COVID-19 outbreak has been a massive catalyst of sorts for telehealth in the country. Although it came to prominence in unfortunate circumstances, for a country like India with large swathes of remote and nearly-inaccessible terrain, as well as a large part of the hinterland remaining outside the ambit and reach of regular physical healthcare personnel and services, this has been a much-needed impetus. Particularly for millions of people in the country whose health conditions have been compromised for decades merely due to lack of access to quality professional services and infrastructure, the recent technology-driven push has been nothing short of lifesaving.
Yet, the take off of telehealth in the country has not been without its share of challenges, something which is inherent in any project of this magnitude. And data security and privacy are among the challenges that happen to be at top of the heap. Notably, in a recent instance, the Kerala High Court had to issue directives for protecting the privacy of data of COVID-19 patients, making it incumbent on the state government to anonymise the data before sharing it with a third party.
Private health information outvalues financial data
The ongoing digitisation of the health ecosystem is riddled with a welter of technical, regulatory, logistical and moral concerns. Some of those concerns could be: interoperability of data, integrity of digital platforms and apps, uniformity of EHRs (electronic health record), ambiguities and vulnerabilities around software compliance with data security norms, less-than-friendly user interfaces, presence of mass of untrained and undertrained healthcare personnel and patients, and inadequate foundational IT infrastructure. Of these, security of data and patient privacy has been one of the leading concerns.
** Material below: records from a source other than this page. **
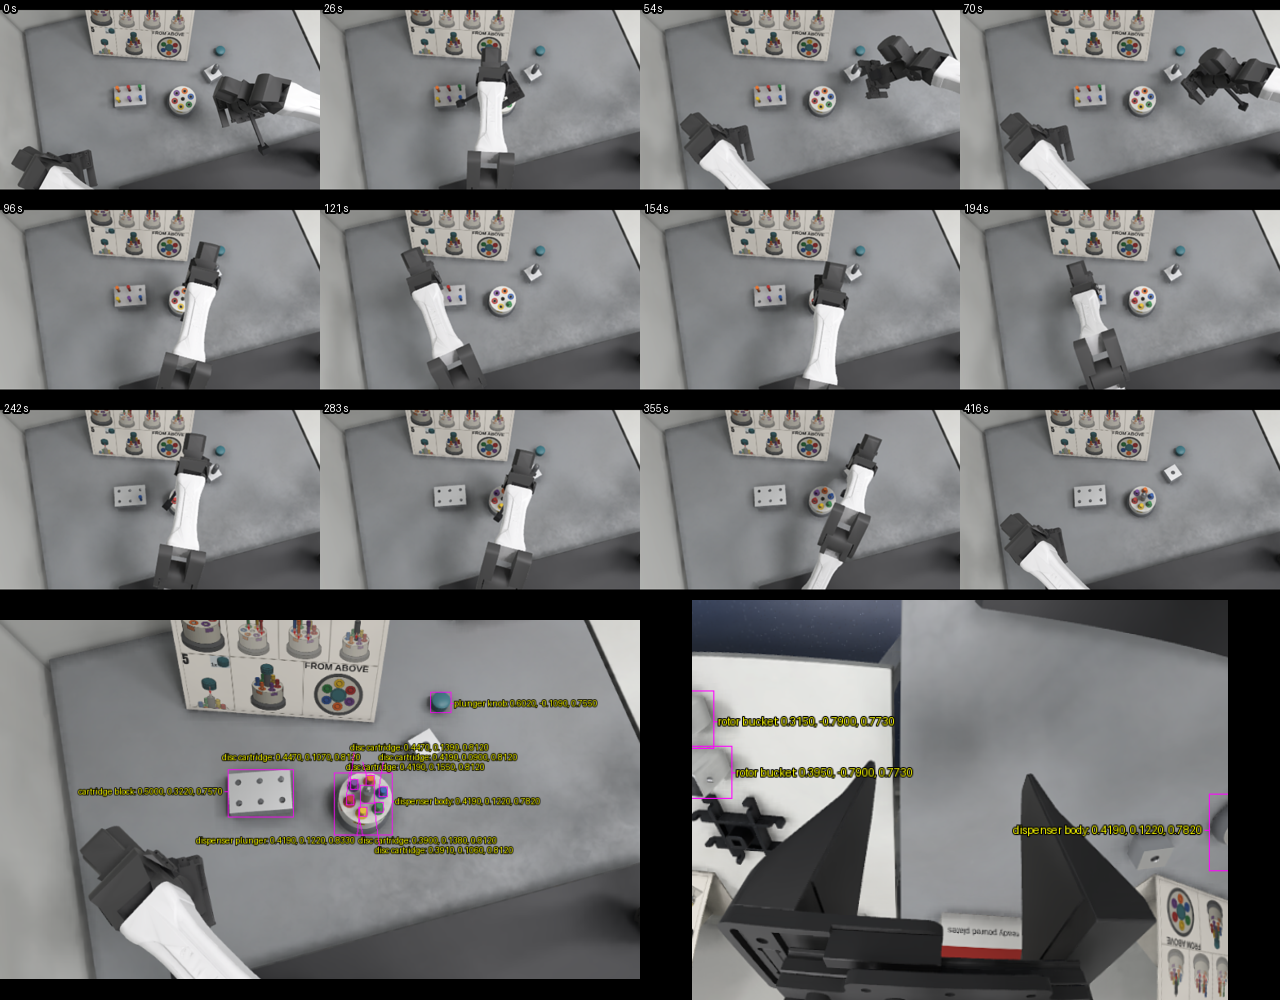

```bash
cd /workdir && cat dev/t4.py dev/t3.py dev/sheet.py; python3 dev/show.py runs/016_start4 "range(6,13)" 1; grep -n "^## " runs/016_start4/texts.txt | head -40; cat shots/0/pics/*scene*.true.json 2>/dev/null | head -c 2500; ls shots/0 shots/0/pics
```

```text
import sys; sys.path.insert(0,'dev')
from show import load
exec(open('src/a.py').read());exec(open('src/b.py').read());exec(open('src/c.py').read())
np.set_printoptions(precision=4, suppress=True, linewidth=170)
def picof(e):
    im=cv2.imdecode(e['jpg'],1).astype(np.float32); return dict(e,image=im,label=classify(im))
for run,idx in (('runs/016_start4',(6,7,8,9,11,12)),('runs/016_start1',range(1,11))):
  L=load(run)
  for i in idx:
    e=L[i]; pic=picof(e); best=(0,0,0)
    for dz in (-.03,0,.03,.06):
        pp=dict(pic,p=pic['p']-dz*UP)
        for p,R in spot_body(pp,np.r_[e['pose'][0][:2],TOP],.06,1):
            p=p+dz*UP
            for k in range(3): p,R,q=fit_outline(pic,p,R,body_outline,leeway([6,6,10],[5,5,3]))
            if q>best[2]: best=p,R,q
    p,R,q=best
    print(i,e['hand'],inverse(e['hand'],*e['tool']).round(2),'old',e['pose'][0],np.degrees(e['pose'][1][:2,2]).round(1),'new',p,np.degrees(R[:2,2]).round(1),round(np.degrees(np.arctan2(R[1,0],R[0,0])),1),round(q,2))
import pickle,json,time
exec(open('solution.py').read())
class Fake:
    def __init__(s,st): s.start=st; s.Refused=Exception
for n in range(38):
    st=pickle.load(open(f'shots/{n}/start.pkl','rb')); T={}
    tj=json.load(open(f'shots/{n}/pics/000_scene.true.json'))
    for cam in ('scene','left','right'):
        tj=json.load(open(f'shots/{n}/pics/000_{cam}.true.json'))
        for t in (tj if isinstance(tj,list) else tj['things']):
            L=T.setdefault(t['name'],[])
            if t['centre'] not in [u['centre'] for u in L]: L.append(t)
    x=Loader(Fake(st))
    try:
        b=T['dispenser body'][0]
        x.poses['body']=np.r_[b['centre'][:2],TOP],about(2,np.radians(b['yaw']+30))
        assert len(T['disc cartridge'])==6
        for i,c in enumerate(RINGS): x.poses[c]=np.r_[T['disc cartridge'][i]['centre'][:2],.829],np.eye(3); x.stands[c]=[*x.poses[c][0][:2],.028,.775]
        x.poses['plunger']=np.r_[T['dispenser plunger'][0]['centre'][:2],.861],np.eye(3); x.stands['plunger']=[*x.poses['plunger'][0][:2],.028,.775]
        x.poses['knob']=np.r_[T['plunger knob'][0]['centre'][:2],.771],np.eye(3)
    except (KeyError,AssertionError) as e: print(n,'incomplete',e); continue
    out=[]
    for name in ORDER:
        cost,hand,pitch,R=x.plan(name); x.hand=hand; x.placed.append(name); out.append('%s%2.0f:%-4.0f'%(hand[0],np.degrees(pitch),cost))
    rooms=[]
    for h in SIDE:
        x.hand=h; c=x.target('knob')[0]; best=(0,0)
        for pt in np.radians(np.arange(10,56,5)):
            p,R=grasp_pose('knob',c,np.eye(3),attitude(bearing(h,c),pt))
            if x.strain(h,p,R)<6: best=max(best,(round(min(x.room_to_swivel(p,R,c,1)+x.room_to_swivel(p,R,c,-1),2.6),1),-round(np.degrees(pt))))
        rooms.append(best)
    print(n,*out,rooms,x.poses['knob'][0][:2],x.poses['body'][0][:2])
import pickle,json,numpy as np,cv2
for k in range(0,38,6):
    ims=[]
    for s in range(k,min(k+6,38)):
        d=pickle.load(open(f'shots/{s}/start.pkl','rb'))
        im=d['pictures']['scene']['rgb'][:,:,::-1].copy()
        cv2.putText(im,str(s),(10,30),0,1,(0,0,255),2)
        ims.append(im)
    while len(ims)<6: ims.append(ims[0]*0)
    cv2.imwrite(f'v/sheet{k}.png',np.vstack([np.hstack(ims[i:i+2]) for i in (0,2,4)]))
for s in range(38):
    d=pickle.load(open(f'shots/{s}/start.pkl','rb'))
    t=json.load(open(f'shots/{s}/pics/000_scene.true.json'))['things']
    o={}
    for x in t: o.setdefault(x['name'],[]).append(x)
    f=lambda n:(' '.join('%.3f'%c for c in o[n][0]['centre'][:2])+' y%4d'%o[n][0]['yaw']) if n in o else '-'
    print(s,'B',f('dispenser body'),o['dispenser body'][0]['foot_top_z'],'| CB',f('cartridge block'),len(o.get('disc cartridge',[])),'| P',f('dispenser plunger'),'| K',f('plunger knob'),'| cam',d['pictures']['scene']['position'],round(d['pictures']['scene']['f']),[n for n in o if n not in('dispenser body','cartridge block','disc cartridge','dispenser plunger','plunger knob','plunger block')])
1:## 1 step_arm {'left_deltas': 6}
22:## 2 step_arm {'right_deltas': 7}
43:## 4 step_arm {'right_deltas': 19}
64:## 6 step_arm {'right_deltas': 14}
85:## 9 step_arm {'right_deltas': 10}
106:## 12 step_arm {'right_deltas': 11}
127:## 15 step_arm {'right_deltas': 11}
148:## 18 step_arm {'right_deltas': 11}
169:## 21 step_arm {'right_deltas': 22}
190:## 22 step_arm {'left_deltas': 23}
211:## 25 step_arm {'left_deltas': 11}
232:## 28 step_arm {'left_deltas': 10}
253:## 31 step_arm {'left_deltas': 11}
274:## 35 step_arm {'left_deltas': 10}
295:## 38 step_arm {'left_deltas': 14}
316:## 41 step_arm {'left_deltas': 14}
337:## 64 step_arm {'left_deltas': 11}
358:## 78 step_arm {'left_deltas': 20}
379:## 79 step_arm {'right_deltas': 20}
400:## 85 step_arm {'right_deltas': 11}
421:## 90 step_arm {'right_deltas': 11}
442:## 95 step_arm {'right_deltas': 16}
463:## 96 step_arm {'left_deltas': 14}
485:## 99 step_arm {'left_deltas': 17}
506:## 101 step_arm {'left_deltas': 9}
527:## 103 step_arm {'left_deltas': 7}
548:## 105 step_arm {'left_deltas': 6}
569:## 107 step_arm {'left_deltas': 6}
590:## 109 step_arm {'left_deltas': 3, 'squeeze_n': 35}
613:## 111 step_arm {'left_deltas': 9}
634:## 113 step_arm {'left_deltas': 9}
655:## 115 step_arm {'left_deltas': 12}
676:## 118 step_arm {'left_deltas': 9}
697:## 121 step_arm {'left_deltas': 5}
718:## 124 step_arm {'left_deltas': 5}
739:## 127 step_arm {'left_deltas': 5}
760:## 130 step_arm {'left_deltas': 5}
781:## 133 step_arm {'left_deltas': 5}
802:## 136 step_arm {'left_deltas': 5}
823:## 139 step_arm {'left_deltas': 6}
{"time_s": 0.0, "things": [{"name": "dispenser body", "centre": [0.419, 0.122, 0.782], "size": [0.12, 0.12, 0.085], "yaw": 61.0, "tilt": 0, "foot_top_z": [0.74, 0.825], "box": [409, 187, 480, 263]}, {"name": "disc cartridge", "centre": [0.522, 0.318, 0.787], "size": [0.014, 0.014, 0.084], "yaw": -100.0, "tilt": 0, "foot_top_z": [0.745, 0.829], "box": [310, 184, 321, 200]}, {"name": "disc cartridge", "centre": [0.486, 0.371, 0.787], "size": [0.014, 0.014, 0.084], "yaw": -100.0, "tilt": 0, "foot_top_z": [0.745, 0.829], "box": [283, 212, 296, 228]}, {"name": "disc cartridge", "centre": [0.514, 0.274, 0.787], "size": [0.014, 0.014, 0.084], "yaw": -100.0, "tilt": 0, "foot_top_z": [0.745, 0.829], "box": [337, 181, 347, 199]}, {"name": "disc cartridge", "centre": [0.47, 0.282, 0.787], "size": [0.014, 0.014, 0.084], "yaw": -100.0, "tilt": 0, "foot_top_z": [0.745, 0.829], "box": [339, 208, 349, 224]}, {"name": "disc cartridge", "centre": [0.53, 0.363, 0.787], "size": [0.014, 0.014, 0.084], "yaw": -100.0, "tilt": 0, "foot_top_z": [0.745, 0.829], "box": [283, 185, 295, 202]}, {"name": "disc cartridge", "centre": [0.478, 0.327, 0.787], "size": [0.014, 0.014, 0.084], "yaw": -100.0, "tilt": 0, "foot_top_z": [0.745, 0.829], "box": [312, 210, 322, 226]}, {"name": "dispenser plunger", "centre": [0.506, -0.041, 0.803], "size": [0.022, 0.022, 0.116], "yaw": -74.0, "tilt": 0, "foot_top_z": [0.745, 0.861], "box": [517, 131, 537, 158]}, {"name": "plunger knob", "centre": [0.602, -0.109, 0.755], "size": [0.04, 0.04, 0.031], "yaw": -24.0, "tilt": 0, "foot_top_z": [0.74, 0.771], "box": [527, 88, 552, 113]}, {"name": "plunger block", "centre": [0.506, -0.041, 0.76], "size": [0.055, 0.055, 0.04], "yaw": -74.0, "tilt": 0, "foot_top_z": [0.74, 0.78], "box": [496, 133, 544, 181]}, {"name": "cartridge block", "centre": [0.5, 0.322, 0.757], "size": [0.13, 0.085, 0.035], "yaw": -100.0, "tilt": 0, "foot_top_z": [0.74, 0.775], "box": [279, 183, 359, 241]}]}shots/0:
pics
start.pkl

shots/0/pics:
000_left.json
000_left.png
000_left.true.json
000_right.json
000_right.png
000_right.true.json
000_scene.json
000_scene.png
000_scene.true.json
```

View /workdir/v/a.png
Remember, the Interpol had issued a purple notice in April last year on a possible cyber attack on critical healthcare institutions. In fact, there have been assertions made in some quarters that the private health information (PHI) outvalues even financial data or other personal information on the black market.
How the govt has sought to provide for health data security
Although the IT Act 2000 and Information Technology Rules 2011 have laid down that medical records and history as well as physical, psychological and mental health conditions constitute a component of ‘sensitive personal data or information’ (SPDI), these were obviously not enough. In 2018, the ministry of health and family welfare had come up with a comprehensive Digital information Security in Healthcare Act (DISHA) with a view to establish National Digital Health Authority and Health Information Exchanges. The Act had stringent provisions for data safety and privacy, barring the use, access or disclosure of data for any commercial purpose whatsoever, except for processing insurance claims by insurance companies. Then, the Personal Data Protection Bill (PDP), 2019, under section 3(36), has provided that the ‘health data’ of an individual constitutes ‘sensitive personal data’. Furthermore, the 2020 telemedicine guidelines have made the registered medical practitioner (RMP)/healthcare service provider largely responsible for the protection and privacy of data. Most recently, as part of the colossal Digital Health Mission, the government has sought to assure people of protecting patient data and privacy through a draft health data management policy. This has been approved by the health ministry after a due public consultation exercise. In this, the government has clearly defined several terms related with data protection such as personal data, personal data identifier (PHI), data principal, sensitive personal data, data fiduciary, consent manager, health information provider, and health information user among others while laying out a method of obtaining consent and securing the rights of data principals. With safeguards, the draft has stipulated that only a prior informed consent through designate consent managers would permit data fiduciaries to access data even as the ownership and control would remain with data principals.
What more could govt do
Yet, there are issues in most of these laws and rules that need to be addressed. For instance, on the most recent draft health data management policy, experts have pointed out drawbacks, ranging from allowing Aadhaar to be used for creation of health Id to excessive collection of personal data and leaving scope for data re-identification through allowing the sharing of anonymised and de-identified data. Similarly, there are seemingly different positions enunciated by DISHA and the PDP Bill. While DISHA takes a more rigorous view of individual’s control and therefore privacy of data in general and specifically in terms of non-consent based processing of data, PDP has a somewhat more lenient approach. DISHA requires consent at every stage of data use unlike the PDP. This impacts the health supervision of patients needing to use wearable technologies. Another difference has been that DISHA takes a more restrictive view of even the government using of an individual’s data, unlike the PDP Bill. So now that telehealth has been in a mode of ascendancy like never before, the authorities need to resolve these divergences through a comprehensive health data protection law. The sooner the PDP Bill becomes an Act and is enforced, the better.
In sum, data security and privacy remains an overriding concern in the field of telehealth. Just as the government has been pretty focused on the issue, the private telehealth players must become a partner of the government in maintaining highest standards of patient data security and privacy.